Presiden mengatakan, persetujuan perikanan yang ditanda tangani oleh Taiwan-Jepang, mendapat pengakuan dari berbagai pihak. Saat ini kapal pengawas kedua belah pihak berada di area laut lepas pulau karang Okinotori. Taiwan berharap keduabelahpihak dapat saling menahan diri dan tidak ingin terjadi konflik yang mempengaruhi hubungan persahabatan keduabelah pihak. Selain itu, Kemenlu Taiwan masih terus melakukan negosiasi dengan pihak Jepang, berharap mencari cara pemecahan.

Kepala Negara menegaskan, masyarakat kedua negara Taiwan-Jepang telah mempunyai hubungan yang sangat lama dan mendalam, persahabatan yang dapat saling membantu disaat kesulitan.

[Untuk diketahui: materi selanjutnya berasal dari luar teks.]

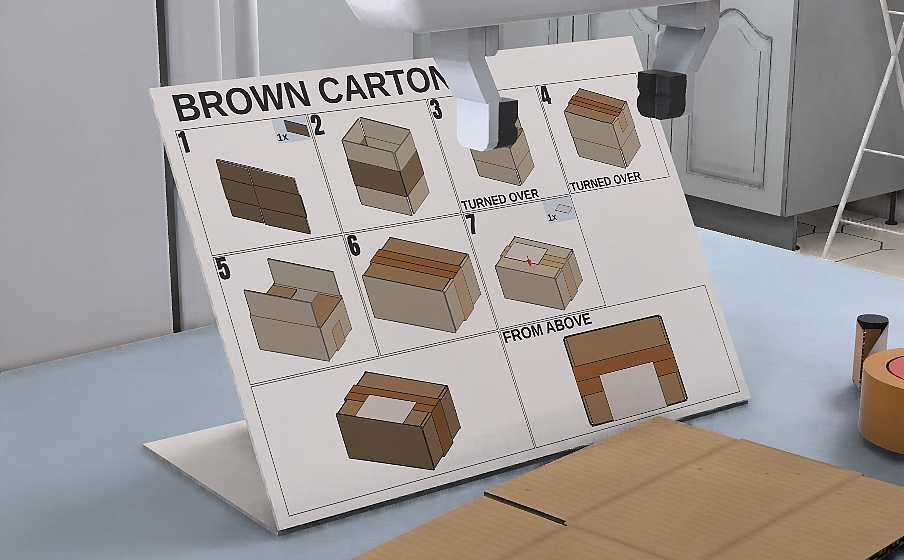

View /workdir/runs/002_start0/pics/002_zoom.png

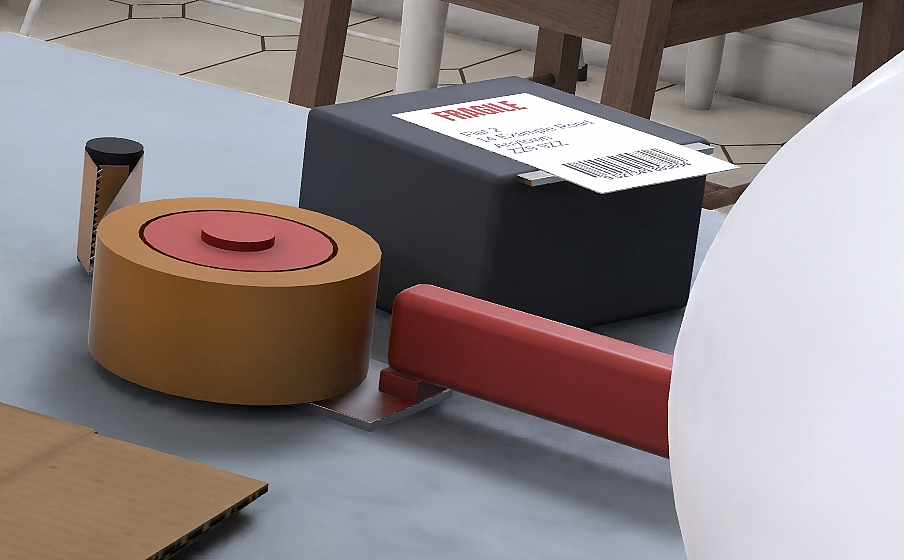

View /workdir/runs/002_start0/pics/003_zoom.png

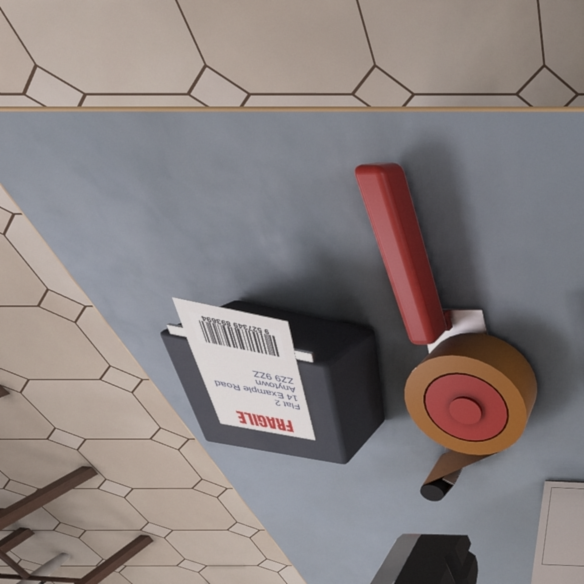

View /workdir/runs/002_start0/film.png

Berharap dengan dasar ini, dapat menyelesaikan masalah saat ini, demi menghadapi tantang dimasa datang. Namun apabila tidak dapat terselesaikan, berharap keduabelah pihak dapat membawanya ke mediasi internasional maupun pengadilan arbitrase internasional dan menjaga keamanan serta perdamaian area tersebut. Presiden berharap semoga Nobuo Kishi dapat menyampaikan pandangan Taiwan kepada PM Jepang, Shinzo Abe.